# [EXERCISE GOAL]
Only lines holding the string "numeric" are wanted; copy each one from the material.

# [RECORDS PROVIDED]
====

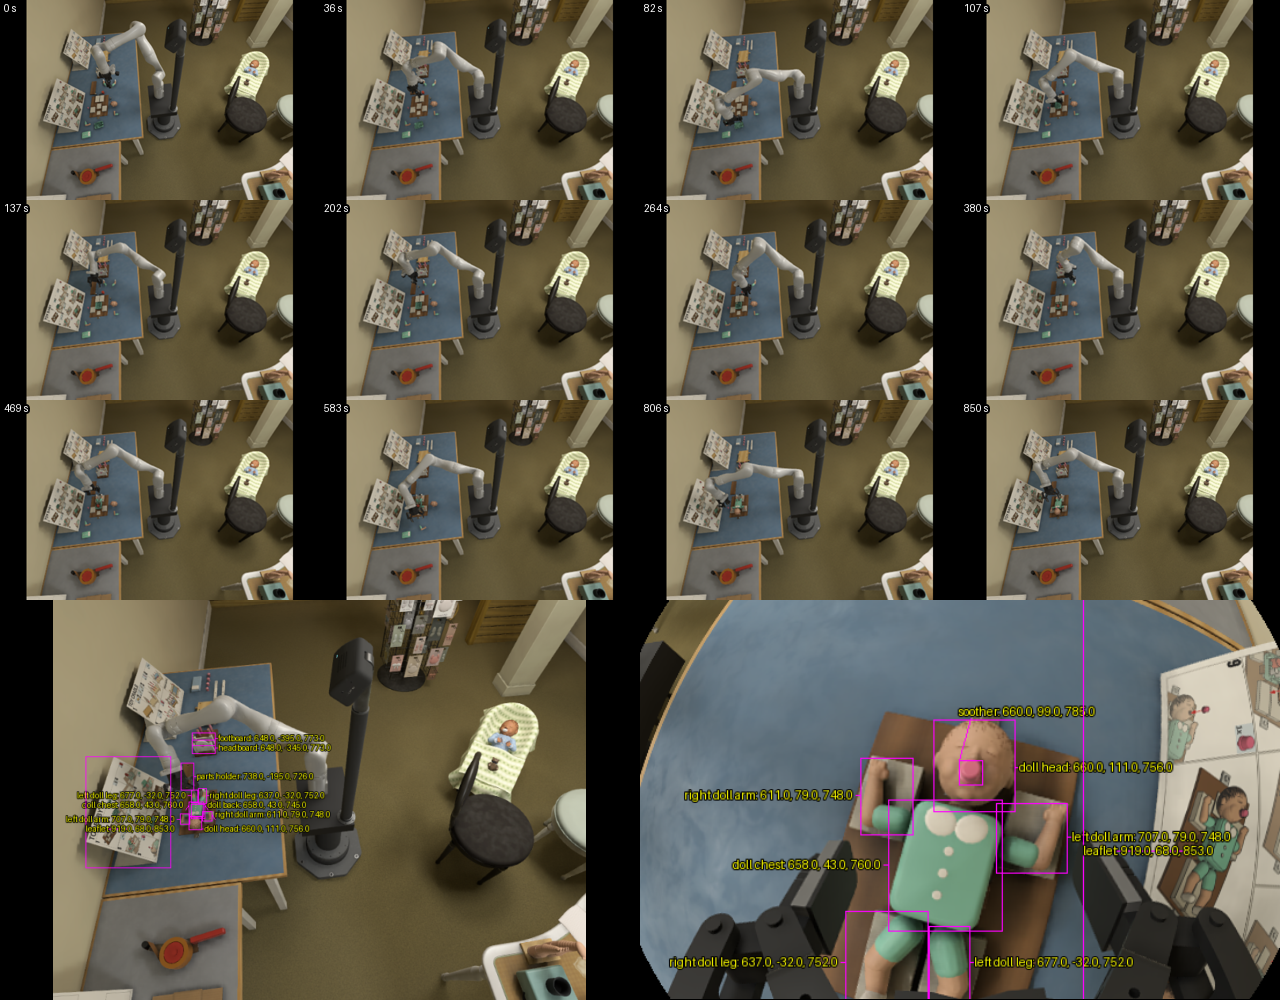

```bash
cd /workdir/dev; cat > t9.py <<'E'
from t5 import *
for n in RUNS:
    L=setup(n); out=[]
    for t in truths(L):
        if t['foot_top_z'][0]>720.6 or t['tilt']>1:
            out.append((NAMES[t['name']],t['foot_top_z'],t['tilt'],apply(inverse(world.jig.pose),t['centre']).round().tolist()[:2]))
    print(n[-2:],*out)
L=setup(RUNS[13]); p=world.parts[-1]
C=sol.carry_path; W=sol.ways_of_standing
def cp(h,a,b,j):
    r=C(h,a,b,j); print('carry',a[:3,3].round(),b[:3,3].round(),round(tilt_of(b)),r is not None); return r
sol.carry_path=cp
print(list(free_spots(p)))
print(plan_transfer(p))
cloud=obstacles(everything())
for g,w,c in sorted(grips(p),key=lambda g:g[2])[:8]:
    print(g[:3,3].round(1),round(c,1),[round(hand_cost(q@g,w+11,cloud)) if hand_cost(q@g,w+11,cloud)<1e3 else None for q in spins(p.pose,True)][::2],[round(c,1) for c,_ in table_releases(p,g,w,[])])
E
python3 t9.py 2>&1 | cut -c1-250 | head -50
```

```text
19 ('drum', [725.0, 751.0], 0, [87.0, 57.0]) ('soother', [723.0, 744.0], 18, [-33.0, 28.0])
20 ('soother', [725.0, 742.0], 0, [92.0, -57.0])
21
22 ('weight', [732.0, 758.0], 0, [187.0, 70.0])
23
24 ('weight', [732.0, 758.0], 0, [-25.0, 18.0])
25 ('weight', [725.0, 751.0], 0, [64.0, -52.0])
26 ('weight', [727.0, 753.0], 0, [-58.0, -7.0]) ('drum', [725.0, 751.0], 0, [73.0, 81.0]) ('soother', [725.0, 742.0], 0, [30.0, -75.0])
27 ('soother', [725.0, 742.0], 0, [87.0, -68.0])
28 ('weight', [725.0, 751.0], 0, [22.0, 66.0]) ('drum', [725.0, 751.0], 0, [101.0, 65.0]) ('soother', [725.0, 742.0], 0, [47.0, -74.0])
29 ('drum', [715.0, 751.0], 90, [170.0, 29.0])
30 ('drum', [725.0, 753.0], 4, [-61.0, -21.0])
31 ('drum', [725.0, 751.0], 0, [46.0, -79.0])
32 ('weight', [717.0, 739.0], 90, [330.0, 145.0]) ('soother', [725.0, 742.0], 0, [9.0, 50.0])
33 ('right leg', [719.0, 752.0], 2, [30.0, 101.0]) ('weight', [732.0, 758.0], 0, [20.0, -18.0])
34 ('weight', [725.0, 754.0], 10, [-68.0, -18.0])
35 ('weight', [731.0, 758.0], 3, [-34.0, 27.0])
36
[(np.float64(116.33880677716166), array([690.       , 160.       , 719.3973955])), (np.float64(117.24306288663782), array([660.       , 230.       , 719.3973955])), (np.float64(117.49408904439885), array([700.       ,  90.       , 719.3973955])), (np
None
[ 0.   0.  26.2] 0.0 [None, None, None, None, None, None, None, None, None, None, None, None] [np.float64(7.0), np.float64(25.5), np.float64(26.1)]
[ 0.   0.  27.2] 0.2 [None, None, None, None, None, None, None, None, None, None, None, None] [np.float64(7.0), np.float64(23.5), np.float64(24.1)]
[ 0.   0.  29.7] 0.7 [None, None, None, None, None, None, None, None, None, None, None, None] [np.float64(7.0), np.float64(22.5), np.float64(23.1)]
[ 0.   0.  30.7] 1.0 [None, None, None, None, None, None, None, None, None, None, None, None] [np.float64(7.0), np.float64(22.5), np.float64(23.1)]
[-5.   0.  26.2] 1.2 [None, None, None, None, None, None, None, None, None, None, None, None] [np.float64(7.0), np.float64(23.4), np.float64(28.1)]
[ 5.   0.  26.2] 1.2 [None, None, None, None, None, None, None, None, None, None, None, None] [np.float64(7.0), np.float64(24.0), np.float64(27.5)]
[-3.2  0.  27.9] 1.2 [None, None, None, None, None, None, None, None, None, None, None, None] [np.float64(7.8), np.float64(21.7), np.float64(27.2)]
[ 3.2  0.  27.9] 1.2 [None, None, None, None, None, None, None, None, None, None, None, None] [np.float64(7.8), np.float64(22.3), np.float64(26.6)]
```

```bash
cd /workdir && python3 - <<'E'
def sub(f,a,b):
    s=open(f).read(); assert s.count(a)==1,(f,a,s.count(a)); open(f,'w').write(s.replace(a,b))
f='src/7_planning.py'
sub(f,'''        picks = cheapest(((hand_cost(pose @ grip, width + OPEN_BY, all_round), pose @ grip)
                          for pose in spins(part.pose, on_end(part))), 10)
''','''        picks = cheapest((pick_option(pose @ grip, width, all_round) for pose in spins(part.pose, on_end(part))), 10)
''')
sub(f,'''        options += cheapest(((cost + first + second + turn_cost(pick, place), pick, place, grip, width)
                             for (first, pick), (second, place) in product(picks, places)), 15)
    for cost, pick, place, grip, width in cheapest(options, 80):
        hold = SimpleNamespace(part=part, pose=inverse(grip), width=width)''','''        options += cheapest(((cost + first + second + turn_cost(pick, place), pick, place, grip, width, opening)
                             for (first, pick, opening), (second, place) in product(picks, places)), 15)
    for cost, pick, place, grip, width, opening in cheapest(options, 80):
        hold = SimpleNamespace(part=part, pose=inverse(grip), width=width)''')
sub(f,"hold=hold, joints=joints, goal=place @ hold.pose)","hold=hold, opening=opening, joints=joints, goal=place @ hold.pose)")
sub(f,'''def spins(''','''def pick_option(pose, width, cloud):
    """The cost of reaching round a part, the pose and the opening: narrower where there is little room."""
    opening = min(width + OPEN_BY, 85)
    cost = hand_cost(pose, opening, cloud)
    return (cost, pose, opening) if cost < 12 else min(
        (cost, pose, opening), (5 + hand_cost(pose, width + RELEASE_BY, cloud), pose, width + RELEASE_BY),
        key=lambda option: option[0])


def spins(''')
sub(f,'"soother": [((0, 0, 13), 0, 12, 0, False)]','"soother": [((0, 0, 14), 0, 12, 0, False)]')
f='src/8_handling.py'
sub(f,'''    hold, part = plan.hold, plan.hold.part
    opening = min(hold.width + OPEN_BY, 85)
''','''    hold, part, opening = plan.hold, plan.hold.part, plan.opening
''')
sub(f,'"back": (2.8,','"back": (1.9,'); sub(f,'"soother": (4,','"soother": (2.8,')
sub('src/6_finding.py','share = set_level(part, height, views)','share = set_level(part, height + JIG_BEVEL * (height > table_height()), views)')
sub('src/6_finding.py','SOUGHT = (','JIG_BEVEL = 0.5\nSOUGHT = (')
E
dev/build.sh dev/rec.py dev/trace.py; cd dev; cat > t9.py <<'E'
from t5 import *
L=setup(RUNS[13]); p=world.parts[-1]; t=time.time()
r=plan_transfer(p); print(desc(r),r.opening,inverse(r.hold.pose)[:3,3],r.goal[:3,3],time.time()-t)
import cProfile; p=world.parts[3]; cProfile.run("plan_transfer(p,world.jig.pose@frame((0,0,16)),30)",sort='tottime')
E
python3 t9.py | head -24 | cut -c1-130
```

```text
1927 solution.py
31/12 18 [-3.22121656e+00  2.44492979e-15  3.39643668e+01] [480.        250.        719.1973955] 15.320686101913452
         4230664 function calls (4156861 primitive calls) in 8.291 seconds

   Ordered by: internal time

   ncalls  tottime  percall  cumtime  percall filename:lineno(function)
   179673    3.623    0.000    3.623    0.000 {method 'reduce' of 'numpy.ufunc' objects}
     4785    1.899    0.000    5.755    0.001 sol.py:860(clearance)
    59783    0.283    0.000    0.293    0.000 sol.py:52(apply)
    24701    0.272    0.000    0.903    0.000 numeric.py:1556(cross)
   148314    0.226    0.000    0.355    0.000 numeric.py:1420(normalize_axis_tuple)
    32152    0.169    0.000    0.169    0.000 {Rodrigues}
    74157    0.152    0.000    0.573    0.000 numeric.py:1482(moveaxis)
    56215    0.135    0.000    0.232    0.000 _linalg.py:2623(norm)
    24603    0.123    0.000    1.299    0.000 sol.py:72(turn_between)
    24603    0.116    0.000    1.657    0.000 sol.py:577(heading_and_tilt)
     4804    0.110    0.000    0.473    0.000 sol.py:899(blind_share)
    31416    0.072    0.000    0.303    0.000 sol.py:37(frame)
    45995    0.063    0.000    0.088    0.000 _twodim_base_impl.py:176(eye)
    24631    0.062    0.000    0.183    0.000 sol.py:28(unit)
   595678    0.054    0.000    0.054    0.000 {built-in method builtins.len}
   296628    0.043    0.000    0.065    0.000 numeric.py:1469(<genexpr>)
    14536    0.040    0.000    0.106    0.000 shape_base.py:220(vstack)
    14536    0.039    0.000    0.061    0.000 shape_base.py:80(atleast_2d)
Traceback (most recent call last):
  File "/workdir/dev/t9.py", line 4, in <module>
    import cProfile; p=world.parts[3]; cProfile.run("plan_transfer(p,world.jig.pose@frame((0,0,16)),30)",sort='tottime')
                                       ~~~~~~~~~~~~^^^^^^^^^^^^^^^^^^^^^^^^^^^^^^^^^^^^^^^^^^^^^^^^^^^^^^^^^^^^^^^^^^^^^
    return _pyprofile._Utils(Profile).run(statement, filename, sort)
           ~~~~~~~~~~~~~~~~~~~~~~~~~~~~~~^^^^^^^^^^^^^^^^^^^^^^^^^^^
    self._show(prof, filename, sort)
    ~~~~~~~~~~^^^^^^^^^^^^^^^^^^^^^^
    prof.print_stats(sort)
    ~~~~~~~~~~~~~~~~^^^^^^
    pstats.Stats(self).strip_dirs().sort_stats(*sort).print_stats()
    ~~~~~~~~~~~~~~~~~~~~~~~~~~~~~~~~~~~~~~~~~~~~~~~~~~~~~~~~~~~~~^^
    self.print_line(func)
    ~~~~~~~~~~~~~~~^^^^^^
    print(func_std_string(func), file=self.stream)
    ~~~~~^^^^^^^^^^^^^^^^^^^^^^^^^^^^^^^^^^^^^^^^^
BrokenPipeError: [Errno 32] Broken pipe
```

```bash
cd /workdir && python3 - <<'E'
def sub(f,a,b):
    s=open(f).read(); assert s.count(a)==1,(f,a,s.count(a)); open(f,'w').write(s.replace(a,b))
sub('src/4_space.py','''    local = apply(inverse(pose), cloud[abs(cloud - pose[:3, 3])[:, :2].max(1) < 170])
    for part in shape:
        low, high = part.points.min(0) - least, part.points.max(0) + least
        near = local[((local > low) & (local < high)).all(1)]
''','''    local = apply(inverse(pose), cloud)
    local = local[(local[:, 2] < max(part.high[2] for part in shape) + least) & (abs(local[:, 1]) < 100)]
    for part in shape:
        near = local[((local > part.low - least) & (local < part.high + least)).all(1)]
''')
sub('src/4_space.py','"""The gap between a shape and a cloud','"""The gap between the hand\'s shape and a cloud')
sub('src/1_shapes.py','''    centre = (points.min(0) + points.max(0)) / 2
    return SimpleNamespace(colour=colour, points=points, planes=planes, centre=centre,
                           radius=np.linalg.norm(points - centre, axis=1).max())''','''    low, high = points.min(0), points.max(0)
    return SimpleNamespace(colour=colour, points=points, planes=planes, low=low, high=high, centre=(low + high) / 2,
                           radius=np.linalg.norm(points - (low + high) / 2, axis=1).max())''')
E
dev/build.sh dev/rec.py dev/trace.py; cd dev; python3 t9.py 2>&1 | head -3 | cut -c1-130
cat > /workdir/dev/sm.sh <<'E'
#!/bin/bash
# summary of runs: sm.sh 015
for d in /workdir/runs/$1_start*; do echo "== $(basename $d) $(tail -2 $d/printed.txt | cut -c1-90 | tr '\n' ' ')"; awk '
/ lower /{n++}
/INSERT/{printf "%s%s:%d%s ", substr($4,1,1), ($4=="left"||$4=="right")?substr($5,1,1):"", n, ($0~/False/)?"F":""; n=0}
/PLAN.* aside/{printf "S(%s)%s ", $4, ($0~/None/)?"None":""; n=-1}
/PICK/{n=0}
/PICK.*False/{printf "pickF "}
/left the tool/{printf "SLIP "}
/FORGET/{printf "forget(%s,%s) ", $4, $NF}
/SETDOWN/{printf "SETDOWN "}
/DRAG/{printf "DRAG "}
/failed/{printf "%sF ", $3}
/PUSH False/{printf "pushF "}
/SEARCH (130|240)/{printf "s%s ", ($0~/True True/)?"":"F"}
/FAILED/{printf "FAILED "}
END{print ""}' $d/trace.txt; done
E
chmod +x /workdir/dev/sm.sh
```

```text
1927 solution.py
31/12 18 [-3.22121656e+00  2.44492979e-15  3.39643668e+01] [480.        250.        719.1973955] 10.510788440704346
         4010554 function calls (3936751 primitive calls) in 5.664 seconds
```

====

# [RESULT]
    24701    0.272    0.000    0.903    0.000 numeric.py:1556(cross)
   148314    0.226    0.000    0.355    0.000 numeric.py:1420(normalize_axis_tuple)
    74157    0.152    0.000    0.573    0.000 numeric.py:1482(moveaxis)
   296628    0.043    0.000    0.065    0.000 numeric.py:1469(<genexpr>)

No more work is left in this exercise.